Early Lightcurves of Type Ia Supernovae are Consistent with Nondegenerate Progenitor Companions

TL;DR

This study analyzes early lightcurves of nearby Type Ia supernovae with multiwavelength data, finding some blue excesses but no strong evidence to favor nondegenerate companions as the main progenitors.

Contribution

It provides an unbiased, multiwavelength dataset of nine SNe Ia with early observations, challenging previous claims about their early color diversity and progenitor systems.

Findings

Three of nine SNe Ia show early blue excesses.

No significant statistical evidence against single-degenerate progenitors.

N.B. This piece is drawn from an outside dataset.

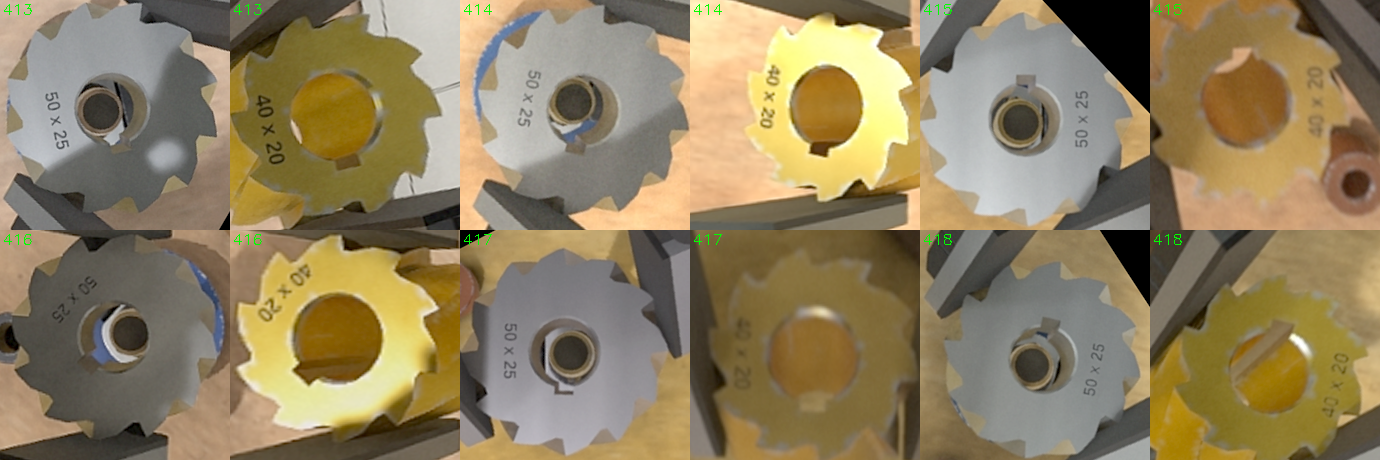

Most SNe Ia are near-UV-blue, contrary to earlier studies.

Abstract

If Type Ia supernovae (SNe~Ia) result from a white dwarf being ignited by Roche lobe overflow from a nondegenerate companion, then as the supernova explosion runs into the companion star its ejecta will be shocked, causing an early blue excess in the lightcurve. A handful of these excesses have been found in single-object studies, but inferences about the population of SNe~Ia as a whole have been limited because of the rarity of multiwavelength followup within days of explosion. Here we present a three-year investigation yielding an unbiased sample of nine nearby ($z<0.01$) SNe~Ia with exemplary early data. The data are truly multiwavelength, covering $UBVgri$ and Swift bandpasses, and also early, with an average first epoch 16.0 days before maximum light. Of the nine objects, three show early blue excesses. We do not find enough statistical evidence to reject the null hypothesis that SNe~Ia predominantly arise from Roche-lobe-overflowing single-degenerate systems ($p=0.94$). When looking at the objects' colors, we find the objects are almost uniformly near-UV-blue, in contrast to earlier literature samples which found that only a third of SNe~Ia are near-UV-blue, and we find a seemingly continuous range of $B-V$ colors in the days after explosion, again in contrast with earlier claims in the literature. This study highlights the importance of early, truly multiwavelength, high-cadence data in determining the progenitor systems of SNe~Ia and in revealing their diverse early behavior.